The door opened and Will came out, wearing a leather flying jacket that he’d got a mate of his at the Road Research Laboratory to crash a car into specially, in order to get that battered look. Know-Nothing yelped with delight and, having got the attention it wanted, was happy to forget Arthur.

Will was with some friends, and they had a game they played with the dog.

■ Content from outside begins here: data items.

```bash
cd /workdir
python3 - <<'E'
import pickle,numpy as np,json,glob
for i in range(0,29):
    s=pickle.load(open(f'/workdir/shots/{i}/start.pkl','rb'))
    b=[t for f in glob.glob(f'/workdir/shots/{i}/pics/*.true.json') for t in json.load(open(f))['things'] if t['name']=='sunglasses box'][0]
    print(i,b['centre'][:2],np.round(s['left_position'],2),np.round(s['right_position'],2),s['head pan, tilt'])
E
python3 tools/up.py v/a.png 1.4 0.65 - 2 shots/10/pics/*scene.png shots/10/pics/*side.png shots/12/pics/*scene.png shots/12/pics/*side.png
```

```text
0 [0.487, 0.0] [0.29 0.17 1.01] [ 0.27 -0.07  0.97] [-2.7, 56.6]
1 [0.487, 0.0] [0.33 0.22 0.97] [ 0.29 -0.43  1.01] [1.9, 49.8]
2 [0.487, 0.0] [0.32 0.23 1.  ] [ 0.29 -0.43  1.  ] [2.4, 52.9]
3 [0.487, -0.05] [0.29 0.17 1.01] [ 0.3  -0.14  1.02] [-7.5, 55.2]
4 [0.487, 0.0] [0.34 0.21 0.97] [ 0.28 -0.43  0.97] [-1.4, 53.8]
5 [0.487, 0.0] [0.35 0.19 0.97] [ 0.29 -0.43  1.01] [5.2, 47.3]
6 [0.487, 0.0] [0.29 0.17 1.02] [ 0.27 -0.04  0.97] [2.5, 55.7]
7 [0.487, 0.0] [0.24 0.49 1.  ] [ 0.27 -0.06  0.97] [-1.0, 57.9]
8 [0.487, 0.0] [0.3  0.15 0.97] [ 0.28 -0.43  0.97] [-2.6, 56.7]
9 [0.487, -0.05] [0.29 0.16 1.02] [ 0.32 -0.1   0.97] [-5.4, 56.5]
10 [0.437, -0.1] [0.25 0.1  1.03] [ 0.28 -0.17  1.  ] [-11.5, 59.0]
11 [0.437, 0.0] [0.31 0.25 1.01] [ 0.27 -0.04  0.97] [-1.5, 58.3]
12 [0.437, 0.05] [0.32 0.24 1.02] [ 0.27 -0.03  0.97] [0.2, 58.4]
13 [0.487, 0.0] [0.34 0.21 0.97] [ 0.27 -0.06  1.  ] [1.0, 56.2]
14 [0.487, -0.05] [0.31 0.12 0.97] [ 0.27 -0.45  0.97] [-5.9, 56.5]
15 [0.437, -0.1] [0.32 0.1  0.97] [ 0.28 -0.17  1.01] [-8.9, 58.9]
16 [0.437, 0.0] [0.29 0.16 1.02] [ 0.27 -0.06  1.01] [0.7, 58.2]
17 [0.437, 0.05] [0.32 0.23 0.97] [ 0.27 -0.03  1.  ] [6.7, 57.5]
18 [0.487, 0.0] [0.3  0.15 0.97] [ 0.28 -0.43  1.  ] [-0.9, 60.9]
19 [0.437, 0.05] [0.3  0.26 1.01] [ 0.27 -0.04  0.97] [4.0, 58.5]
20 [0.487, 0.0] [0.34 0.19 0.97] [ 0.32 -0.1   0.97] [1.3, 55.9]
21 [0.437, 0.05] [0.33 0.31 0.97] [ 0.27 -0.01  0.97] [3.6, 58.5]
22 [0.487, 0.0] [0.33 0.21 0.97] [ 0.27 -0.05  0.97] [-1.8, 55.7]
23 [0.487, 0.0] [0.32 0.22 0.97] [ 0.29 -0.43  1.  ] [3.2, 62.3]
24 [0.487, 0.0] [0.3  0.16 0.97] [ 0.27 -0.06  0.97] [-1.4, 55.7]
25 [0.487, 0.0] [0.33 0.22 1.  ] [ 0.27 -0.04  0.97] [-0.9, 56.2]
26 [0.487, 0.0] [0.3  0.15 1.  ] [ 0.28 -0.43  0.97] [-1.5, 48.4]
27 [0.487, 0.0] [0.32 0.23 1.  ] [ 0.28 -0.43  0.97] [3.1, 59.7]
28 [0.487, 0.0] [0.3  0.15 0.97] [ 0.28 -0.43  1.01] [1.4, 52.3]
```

“Commies!” they all shouted at the dog in chorus, “Commies, Commies, Commies!!!”

The dog went berserk with barking, prancing up and down, yapping its little heart out, beside itself in transports of ecstatic rage. They all laughed and cheered it on, then gradually dispersed to their various cars and disappeared into the night.

Well, that clears one thing up, thought Arthur from behind his van, this is quite definitely the planet I remember.

Chapter 7

His house was still there.

How or why, he had no idea, but he had decided to go and have a look while he was waiting for the pub to empty so that he could go and ask the landlord for a bed for the night when everyone else had gone, and there it was.

He let himself in with a key he kept under a stone frog in the garden, hurriedly because, astoundingly, the phone was ringing.

He had heard it faintly all the way up the lane and had started to run as soon as he realized where the sound was coming from.

The door had to be forced open because of the astonishing accumulation of junk mail on the doormat. It jammed itself stuck on what he would later discover were fourteen identical, personally addressed invitations to apply for a credit card he already had, seventeen identical threatening letters for nonpayment of bills on a credit card he didn’t have, thirty-three identical letters saying that he personally had been specially selected as a man of taste and discrimination who knew what he wanted and where he was going in today’s sophisticated jet-setting world and would he therefore like to buy some grotty wallet, and also a dead tabby kitten.

He rammed himself through the relatively narrow opening afforded by all this, stumbled through a pile of wine offers that no discriminating connoisseur would want to miss, slithered over a heap of beach villa holidays, blundered up the dark stairs to his bedroom, and got to the phone just as it stopped ringing.

He collapsed, panting, onto his cold, musty-smelling bed and for a few minutes stopped trying to prevent the world from spinning round his head in the way it obviously wanted to.

When it had enjoyed its little spin and had calmed down a bit, Arthur reached out for the bedside light, not expecting it to come on. To his surprise it did. This appealed to Arthur’s sense of logic. Since the Electricity Board had cut him off without fail every time he paid his bill, it seemed only reasonable that they should leave him connected when he hadn’t. Sending them money obviously only drew attention to himself.

The room was much as he had left it, festeringly untidy, though the effect was muted a little by a thick layer of dust. Half-read books and magazines nestled among piles of half-used towels. Half-pairs of socks reclined in half-drunk cups of coffee. What once had been a half-eaten sandwich had now half-turned into something that Arthur didn’t entirely want to know about. Bung a fork of lightning through this lot, he thought to himself, and you’d start the evolution of life off all over again.

There was only one thing in the room that was different.

For a moment or so he couldn’t see what the one thing that was different was, because it was too covered in a film of disgusting dust. Then his eyes caught it and stopped.

It was next to a battered old television on which it was only possible to watch Open University study courses, because if it tried to show anything more exciting it would break down.